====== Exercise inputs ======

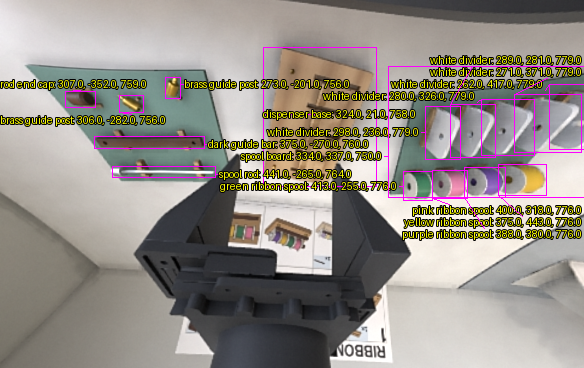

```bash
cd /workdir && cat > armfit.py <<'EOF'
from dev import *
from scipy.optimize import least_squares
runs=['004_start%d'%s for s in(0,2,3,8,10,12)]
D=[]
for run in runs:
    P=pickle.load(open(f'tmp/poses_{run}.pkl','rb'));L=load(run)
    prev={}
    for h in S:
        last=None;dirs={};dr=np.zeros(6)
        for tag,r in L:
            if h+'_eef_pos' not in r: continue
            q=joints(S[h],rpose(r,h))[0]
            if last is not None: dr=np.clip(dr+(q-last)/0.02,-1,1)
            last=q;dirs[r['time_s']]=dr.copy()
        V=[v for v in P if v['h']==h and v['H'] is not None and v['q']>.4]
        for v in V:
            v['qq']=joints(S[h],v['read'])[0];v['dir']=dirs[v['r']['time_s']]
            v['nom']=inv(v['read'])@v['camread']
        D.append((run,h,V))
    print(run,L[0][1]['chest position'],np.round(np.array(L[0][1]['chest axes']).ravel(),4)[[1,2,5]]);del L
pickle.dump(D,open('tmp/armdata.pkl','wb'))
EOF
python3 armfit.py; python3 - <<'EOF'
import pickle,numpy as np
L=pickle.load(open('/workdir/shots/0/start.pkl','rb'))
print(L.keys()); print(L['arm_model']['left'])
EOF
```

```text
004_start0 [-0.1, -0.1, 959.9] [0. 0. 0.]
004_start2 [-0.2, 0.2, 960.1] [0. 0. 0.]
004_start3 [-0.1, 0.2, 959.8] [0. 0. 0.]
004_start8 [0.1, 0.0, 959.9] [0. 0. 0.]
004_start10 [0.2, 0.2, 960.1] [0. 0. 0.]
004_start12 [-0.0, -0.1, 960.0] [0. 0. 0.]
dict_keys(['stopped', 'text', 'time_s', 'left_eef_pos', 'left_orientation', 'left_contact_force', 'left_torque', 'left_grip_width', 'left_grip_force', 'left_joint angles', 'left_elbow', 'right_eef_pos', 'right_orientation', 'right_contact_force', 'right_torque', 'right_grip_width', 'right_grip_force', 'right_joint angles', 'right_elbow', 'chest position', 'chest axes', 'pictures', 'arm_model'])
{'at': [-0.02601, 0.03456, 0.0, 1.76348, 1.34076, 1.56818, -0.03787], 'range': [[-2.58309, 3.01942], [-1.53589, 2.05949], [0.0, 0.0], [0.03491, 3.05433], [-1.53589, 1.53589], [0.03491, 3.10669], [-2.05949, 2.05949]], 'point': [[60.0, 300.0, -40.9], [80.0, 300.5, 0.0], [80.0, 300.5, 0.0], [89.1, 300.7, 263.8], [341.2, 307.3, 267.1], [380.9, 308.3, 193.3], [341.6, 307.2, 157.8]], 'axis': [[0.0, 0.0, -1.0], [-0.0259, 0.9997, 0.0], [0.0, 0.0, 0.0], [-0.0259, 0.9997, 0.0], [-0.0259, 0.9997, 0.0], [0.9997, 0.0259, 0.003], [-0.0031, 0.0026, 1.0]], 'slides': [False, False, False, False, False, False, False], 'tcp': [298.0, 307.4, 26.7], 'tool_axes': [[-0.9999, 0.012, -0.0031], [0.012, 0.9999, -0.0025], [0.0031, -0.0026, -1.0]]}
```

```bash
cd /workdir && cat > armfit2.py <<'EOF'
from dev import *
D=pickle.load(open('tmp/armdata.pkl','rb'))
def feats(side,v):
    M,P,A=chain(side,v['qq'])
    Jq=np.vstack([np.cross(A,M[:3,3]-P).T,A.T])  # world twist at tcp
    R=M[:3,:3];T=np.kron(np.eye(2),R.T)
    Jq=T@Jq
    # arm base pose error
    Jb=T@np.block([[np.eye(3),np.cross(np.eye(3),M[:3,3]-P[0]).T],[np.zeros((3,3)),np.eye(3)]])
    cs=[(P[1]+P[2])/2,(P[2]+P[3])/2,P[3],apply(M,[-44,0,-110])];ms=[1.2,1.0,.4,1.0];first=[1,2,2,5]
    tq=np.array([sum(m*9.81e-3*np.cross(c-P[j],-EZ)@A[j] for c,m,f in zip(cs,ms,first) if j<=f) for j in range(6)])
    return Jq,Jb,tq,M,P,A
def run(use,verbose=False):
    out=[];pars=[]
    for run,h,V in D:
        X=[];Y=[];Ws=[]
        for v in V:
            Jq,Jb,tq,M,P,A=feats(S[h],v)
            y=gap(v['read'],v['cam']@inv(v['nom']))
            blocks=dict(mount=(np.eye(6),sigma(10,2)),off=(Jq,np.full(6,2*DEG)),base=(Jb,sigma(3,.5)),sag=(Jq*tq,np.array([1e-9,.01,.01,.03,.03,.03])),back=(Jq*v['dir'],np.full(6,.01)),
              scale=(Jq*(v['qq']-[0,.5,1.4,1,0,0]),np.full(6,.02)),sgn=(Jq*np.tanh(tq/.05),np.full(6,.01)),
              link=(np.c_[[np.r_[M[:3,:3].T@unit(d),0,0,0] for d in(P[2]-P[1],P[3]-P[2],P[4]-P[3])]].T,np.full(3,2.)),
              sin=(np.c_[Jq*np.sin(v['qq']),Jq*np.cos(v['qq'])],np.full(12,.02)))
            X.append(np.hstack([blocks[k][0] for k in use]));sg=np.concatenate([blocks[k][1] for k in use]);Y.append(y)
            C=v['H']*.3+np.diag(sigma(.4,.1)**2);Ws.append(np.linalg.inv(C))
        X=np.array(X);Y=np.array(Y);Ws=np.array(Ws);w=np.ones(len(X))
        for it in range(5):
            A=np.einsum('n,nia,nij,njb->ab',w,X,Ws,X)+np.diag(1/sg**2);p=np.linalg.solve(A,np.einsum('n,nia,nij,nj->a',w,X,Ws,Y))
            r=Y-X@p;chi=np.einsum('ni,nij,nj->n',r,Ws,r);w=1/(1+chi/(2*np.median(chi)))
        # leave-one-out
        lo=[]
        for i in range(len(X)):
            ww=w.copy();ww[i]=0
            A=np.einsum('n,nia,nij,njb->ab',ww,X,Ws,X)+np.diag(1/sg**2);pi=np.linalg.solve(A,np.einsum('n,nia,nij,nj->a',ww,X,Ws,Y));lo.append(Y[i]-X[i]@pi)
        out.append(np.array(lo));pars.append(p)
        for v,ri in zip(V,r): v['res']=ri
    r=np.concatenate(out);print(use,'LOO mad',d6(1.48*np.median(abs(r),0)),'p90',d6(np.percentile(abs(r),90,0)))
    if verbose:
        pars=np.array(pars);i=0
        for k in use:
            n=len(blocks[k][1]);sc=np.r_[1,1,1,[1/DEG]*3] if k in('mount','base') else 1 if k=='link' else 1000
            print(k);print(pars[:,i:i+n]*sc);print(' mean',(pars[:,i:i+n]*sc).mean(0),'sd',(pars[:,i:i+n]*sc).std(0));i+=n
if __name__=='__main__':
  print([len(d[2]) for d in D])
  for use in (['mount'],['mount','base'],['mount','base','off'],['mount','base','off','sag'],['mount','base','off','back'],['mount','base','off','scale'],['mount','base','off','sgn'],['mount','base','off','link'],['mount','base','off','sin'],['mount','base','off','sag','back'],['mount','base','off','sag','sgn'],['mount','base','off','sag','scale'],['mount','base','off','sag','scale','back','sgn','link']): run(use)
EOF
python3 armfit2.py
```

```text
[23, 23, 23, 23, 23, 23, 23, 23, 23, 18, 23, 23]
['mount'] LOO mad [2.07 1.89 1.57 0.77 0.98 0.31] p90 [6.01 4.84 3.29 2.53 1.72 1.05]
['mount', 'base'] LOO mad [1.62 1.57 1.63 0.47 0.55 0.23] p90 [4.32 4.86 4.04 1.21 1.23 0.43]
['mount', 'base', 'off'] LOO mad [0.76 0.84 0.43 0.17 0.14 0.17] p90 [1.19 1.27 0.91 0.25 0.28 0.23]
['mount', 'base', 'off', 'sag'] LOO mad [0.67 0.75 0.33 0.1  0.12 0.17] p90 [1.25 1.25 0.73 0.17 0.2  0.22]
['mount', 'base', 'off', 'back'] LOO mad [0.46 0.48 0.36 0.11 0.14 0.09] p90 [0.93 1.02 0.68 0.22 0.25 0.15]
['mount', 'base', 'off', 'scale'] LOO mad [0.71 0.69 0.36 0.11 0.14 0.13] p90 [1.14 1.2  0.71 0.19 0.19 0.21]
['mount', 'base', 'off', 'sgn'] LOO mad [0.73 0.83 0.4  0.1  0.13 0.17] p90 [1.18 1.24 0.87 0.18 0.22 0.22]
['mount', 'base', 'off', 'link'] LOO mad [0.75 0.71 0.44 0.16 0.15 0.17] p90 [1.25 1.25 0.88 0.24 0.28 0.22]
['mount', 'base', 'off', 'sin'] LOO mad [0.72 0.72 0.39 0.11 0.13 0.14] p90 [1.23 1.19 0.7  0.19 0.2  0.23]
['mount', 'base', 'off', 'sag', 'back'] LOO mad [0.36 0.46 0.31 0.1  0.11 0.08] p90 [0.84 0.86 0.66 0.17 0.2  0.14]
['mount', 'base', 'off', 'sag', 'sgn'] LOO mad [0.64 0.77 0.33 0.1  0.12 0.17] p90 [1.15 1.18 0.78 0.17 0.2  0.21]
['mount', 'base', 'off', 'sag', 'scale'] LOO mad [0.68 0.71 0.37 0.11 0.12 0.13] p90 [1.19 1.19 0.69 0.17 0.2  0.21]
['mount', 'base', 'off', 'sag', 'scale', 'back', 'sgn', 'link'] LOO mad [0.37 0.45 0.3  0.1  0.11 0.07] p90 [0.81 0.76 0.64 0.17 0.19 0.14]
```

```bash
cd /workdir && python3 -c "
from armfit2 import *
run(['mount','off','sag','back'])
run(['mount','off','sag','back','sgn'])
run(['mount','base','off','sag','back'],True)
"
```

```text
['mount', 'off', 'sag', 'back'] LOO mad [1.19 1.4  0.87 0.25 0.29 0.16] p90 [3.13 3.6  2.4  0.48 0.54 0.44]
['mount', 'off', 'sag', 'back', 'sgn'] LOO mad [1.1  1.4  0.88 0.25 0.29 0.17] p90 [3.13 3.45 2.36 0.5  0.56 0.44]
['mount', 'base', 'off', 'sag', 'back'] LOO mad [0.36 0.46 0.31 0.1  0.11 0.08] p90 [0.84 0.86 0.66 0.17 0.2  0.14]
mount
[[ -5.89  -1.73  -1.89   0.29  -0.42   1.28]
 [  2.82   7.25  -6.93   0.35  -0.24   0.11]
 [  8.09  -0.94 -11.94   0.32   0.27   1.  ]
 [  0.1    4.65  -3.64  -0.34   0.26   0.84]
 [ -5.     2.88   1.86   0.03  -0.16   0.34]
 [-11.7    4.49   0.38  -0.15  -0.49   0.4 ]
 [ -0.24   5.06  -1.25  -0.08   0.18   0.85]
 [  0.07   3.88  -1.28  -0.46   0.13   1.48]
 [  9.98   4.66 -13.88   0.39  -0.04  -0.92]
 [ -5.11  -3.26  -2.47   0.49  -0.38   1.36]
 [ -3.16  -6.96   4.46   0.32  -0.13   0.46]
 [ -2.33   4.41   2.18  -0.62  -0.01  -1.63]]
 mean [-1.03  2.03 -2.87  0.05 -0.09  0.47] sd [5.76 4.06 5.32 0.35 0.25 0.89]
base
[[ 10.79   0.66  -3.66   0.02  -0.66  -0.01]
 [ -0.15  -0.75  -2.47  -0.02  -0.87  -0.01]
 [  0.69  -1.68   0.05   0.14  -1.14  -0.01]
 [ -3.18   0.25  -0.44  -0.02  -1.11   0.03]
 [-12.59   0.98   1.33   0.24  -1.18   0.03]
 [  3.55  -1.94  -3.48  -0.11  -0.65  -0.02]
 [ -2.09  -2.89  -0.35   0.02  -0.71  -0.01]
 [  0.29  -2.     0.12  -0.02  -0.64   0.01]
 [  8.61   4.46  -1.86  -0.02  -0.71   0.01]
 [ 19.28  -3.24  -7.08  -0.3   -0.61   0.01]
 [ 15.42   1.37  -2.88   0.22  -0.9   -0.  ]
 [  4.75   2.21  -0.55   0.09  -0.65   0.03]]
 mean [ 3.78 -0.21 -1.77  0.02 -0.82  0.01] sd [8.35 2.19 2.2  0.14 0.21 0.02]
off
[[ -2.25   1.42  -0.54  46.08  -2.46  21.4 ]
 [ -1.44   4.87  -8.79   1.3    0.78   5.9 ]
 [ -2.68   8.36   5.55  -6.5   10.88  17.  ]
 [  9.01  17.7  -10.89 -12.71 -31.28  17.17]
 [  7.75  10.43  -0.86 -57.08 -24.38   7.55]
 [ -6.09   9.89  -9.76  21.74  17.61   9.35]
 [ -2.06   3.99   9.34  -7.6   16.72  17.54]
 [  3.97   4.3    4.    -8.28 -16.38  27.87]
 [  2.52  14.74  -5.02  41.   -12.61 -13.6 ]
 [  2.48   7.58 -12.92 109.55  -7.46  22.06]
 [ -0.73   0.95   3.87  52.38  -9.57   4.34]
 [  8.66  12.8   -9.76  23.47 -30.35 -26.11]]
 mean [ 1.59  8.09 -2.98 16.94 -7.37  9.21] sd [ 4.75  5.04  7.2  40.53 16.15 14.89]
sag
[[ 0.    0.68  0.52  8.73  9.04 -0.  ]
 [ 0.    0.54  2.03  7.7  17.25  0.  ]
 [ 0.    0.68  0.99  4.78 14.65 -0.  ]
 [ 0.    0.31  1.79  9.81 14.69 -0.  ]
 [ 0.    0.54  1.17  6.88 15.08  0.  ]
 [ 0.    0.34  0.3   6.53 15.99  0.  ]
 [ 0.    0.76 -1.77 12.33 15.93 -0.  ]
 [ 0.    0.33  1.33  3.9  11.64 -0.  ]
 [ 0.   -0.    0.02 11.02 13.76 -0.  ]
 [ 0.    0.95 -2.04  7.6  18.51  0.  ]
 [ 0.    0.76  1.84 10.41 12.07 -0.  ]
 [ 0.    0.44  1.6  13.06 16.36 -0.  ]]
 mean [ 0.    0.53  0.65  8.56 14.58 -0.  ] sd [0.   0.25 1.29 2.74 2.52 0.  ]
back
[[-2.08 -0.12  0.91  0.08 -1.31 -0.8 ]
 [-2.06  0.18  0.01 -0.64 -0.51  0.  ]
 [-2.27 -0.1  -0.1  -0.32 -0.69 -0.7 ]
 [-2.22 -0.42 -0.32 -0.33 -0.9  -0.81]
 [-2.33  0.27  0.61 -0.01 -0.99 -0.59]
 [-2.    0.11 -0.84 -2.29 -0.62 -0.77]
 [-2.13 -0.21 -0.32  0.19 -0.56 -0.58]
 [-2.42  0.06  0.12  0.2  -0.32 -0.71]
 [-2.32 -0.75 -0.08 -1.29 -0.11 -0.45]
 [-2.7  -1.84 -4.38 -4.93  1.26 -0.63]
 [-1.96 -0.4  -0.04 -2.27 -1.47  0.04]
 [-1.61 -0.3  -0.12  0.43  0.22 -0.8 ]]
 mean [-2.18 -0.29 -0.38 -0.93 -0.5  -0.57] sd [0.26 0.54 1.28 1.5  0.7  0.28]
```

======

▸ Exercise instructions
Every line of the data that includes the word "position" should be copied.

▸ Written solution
    print(run,L[0][1]['chest position'],np.round(np.array(L[0][1]['chest axes']).ravel(),4)[[1,2,5]]);del L
dict_keys(['stopped', 'text', 'time_s', 'left_eef_pos', 'left_orientation', 'left_contact_force', 'left_torque', 'left_grip_width', 'left_grip_force', 'left_joint angles', 'left_elbow', 'right_eef_pos', 'right_orientation', 'right_contact_force', 'right_torque', 'right_grip_width', 'right_grip_force', 'right_joint angles', 'right_elbow', 'chest position', 'chest axes', 'pictures', 'arm_model'])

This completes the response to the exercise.